Aunque la mayoría de los ciclistas de carretera se dirigen a los grandes puertos vecinos, los amantes de los puertos ocultos se detienen en Notre-Dame-de-Bellecombe para enfrentarse al puerto del Treillage. Esta ruta transversal, que antaño se utilizaba para transportar discretamente mercancías entre Saboya y Alta Saboya, es una joya para las piernas en forma. Al salir del pueblo, la carretera abandona rápidamente el asfalto principal para adentrarse en caminos municipales estrechos, casi secretos. El perfil es un auténtico monstruo de irregularidades: las llanuras que dan un respiro en medio de los chalets de los pastos alpinos se suceden con subidas bruscas que rozan los 11 %. Es una subida íntima, sin tráfico, donde el silbido de los neumáticos sobre el asfalto granulado solo se ve interrumpido por el ruido de los torrentes.
Para los aficionados al cicloturismo y al cicloturismo contemplativo, la estación es el corazón palpitante de la Ruta de las Iglesias Barrocas. Este sinuoso y ondulado recorrido carretero une los pueblos del Val d’Arly por los balcones superiores. Recorrer esta ruta es enlazar pequeñas subidas a través de claros, cruzar puentes de piedra de época y detenerse al pie de los edificios religiosos que son el orgullo de la región. El ritmo es pausado, ideal para bicicletas de viaje equipadas con alforjas o para ciclistas de domingo. Es el tema principal para comprender el ADN del pueblo: un territorio donde el esfuerzo físico siempre se combina con el descubrimiento de un patrimonio pastoral que se ha mantenido intacto.
En Notre-Dame-de-Bellecombe, el Gravel se aventura por los caminos de explotación agrícola utilizados para la recolección de la leche destinada al queso Beaufort.
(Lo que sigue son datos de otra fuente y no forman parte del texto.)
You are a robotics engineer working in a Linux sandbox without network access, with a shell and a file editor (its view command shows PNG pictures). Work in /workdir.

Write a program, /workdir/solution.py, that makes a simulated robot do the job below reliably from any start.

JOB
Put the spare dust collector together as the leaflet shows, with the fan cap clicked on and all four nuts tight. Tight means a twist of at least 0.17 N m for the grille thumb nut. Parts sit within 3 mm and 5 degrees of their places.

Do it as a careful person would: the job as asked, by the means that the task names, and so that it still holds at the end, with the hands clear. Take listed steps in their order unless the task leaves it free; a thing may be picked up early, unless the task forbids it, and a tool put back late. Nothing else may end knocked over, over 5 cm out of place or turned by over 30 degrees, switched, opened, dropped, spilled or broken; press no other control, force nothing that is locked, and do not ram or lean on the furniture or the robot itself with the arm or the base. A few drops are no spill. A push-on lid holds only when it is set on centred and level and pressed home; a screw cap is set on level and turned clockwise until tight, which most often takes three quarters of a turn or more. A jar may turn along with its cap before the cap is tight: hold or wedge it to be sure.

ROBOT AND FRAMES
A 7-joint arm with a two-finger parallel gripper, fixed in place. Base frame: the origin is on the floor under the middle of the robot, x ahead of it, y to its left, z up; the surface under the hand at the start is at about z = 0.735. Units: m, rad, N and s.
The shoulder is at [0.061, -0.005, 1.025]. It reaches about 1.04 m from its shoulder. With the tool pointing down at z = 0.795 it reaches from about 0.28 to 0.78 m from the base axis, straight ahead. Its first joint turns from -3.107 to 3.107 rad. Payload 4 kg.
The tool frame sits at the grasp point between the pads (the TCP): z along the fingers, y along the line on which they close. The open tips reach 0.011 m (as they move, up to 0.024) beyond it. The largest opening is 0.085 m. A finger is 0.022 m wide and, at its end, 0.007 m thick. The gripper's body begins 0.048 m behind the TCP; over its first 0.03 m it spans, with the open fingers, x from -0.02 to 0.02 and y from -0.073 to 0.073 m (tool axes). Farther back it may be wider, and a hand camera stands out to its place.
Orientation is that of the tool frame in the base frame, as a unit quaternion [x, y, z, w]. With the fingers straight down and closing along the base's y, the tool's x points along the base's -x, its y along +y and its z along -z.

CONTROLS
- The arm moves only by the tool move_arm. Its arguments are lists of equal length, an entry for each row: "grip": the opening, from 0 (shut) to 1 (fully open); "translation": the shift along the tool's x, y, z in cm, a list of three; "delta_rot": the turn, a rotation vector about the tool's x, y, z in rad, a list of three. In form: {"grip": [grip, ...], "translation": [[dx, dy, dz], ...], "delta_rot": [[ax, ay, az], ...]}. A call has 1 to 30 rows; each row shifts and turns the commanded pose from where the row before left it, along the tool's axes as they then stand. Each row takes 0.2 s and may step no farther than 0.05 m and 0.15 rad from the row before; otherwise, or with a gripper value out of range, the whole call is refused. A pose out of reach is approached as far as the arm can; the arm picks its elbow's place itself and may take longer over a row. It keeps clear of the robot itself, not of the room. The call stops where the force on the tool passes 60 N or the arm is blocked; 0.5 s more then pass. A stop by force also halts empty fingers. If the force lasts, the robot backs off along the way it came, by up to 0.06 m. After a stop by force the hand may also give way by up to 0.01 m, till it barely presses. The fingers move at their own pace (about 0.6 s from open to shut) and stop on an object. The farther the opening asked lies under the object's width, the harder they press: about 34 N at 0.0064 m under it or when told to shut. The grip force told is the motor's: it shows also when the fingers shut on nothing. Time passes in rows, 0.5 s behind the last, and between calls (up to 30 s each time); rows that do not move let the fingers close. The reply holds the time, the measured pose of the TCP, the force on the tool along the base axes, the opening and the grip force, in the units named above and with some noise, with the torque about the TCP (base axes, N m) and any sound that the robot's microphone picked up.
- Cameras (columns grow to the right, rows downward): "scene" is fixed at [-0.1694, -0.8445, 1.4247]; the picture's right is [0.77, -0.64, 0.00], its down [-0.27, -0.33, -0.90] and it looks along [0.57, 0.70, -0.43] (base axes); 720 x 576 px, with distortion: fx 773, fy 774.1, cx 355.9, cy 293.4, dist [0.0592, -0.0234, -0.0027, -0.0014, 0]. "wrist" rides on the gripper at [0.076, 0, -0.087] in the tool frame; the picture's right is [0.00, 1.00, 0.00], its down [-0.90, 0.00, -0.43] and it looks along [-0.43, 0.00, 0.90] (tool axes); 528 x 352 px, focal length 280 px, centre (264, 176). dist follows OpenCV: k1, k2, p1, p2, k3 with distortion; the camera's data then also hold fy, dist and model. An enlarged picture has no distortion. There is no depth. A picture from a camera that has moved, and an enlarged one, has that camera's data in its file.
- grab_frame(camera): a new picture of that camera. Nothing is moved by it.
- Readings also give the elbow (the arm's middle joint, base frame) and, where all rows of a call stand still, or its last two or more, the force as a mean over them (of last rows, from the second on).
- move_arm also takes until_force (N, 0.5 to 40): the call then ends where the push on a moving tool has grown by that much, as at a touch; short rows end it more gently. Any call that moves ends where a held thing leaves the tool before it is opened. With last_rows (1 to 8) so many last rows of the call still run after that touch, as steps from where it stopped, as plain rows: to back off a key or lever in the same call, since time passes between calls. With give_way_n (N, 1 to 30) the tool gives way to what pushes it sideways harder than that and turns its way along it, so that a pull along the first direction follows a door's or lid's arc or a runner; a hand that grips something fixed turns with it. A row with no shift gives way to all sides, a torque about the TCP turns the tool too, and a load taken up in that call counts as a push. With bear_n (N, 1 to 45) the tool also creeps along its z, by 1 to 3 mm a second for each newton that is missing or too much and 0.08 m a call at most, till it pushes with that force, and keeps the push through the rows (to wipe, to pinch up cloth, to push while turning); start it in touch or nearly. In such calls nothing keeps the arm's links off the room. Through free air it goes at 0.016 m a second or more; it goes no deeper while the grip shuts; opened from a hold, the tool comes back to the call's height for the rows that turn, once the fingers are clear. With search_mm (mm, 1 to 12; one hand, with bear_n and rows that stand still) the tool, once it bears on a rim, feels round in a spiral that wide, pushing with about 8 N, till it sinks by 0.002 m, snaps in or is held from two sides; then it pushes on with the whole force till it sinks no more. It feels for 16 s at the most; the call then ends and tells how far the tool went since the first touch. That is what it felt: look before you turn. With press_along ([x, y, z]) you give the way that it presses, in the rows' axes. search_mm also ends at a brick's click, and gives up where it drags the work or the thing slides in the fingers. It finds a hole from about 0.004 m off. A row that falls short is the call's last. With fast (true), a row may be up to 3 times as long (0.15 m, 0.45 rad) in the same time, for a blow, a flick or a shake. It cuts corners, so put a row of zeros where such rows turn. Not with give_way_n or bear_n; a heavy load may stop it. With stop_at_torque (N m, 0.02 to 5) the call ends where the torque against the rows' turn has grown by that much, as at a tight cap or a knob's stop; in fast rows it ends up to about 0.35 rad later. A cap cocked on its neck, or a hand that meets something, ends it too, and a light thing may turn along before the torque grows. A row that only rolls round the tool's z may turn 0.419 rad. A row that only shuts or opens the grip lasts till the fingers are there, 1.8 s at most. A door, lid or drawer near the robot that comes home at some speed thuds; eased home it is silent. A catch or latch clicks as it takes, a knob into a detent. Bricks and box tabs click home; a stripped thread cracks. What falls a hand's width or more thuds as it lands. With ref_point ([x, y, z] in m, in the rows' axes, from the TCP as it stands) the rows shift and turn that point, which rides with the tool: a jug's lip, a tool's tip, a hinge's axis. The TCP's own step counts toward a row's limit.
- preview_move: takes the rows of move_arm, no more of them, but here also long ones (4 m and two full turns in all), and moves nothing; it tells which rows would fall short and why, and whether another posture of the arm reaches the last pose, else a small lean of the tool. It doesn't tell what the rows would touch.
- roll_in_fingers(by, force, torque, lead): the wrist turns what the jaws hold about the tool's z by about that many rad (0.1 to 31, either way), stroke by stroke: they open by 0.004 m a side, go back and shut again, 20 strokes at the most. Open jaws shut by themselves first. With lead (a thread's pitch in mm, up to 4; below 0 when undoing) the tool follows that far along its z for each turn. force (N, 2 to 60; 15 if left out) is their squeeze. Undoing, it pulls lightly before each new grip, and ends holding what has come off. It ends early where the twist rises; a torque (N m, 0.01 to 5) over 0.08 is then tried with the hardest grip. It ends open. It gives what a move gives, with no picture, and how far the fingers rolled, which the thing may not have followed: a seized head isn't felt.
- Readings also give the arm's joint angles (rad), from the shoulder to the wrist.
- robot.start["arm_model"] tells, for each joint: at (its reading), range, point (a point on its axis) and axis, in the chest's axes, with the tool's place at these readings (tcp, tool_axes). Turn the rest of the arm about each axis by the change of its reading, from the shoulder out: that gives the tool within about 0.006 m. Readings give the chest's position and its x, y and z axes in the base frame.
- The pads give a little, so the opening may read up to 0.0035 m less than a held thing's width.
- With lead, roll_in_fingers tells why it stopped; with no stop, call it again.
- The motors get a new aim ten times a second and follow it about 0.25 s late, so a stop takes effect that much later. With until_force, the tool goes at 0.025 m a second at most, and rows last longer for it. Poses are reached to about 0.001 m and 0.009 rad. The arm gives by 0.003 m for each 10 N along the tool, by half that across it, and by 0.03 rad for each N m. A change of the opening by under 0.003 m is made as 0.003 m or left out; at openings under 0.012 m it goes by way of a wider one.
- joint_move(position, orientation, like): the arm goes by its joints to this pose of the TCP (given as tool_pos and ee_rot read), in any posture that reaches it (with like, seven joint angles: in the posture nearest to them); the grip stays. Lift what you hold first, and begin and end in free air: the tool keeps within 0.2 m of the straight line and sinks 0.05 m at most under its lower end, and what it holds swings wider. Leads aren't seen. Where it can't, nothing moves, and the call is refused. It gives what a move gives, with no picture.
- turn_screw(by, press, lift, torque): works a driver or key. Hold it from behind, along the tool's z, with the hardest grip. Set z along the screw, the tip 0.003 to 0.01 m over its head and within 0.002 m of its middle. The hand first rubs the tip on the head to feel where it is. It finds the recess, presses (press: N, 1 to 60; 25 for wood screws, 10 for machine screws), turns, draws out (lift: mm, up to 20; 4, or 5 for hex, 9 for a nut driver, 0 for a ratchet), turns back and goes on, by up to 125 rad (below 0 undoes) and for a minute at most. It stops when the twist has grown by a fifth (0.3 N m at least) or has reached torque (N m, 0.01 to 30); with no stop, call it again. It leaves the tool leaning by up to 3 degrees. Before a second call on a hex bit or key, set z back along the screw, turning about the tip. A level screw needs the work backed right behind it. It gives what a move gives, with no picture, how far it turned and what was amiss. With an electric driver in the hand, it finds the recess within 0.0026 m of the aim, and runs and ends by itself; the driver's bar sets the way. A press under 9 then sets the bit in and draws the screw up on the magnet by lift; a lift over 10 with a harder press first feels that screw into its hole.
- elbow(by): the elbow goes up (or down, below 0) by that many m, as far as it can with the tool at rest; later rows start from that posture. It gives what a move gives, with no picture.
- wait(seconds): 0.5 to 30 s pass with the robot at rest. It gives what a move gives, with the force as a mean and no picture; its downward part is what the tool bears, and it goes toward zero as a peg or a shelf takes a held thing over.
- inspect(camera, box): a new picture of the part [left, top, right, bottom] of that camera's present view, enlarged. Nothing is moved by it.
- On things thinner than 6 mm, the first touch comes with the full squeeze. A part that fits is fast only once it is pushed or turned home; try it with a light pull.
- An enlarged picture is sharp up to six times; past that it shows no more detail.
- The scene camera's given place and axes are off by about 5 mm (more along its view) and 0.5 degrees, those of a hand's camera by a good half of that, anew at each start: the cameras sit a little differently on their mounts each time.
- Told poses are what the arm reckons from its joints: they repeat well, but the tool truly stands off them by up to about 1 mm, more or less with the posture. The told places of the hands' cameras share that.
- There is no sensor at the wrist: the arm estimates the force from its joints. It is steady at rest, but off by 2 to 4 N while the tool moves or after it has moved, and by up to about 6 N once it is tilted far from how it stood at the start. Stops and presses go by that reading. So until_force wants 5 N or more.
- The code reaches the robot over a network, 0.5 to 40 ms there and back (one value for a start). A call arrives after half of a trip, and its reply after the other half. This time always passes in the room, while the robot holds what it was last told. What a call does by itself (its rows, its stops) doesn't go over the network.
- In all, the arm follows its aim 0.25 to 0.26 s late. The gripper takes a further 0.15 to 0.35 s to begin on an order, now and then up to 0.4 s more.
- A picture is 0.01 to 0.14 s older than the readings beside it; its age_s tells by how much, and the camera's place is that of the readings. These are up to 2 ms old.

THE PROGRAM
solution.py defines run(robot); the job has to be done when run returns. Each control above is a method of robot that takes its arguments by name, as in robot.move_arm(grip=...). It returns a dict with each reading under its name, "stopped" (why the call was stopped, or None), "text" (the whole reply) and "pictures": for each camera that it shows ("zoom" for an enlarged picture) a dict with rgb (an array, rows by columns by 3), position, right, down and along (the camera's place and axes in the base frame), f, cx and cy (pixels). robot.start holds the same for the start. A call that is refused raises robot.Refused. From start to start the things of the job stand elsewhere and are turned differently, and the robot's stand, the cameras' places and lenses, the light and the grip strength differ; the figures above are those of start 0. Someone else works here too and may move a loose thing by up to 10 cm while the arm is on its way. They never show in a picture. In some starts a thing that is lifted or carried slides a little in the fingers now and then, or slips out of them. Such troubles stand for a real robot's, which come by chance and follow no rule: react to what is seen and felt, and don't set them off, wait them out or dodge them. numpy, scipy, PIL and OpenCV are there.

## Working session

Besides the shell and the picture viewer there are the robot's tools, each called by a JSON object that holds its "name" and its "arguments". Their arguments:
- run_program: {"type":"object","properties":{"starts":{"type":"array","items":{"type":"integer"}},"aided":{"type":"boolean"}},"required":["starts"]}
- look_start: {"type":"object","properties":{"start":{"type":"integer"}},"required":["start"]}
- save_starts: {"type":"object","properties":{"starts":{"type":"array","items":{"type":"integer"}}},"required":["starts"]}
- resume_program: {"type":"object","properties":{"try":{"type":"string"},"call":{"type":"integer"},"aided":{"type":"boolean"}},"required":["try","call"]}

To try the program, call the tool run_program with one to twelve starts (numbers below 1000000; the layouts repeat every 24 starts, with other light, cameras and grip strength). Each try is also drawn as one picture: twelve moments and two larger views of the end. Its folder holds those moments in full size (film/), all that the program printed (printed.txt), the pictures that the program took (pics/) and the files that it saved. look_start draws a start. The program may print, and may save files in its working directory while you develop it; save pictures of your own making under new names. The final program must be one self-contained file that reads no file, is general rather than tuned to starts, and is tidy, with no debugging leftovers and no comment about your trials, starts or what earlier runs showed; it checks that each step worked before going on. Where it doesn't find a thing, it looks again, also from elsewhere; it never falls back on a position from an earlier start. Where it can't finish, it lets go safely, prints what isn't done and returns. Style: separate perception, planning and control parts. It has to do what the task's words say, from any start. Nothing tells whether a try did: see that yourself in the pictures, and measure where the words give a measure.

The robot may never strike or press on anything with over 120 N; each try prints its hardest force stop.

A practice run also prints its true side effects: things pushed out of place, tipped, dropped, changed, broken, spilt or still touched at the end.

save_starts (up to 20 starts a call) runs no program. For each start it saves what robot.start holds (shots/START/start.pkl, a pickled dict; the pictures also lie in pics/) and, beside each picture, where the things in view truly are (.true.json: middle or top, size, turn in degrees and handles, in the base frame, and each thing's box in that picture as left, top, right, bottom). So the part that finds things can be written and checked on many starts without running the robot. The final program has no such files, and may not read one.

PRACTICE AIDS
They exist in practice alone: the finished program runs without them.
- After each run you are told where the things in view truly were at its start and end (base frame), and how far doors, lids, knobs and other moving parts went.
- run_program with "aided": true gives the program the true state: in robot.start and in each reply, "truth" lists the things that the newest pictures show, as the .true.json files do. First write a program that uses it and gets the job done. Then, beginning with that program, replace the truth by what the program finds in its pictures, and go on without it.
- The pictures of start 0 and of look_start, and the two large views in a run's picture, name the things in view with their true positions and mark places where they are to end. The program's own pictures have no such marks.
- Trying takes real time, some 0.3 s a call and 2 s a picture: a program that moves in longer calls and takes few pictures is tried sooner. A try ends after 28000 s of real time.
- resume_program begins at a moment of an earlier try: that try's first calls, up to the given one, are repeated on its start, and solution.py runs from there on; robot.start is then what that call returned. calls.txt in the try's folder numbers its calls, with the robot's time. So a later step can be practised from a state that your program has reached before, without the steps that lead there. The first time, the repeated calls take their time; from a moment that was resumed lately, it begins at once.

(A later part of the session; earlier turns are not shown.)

Estas pistas ascienden desde el pueblo (1150 m) para llegar a los pastos alpinos superiores de Lachat o Vorès. El suelo, una mezcla de tierra compactada y losas de roca aflorantes, exige una buena sección de neumáticos (se recomiendan 40 mm). Es una inmersión cruda en medio de los corrales de vacas, ofreciendo una conexión directa con la vida de los pastos alpinos.
La topografía de la estación, enclavada en los pliegues del Val d'Arly y luego abierta a las cumbres, crea un microclima protector. Las laderas boscosas ofrecen una sombra salvadora durante las sofocantes tardes de julio, manteniendo una frescura bienvenida en las ascensiones. La red vial secundaria ha permanecido muy típica, a veces sinuosa y estrecha, lo que exige una mayor vigilancia en los descensos forestales donde la humedad puede persistir bajo los grandes abetos.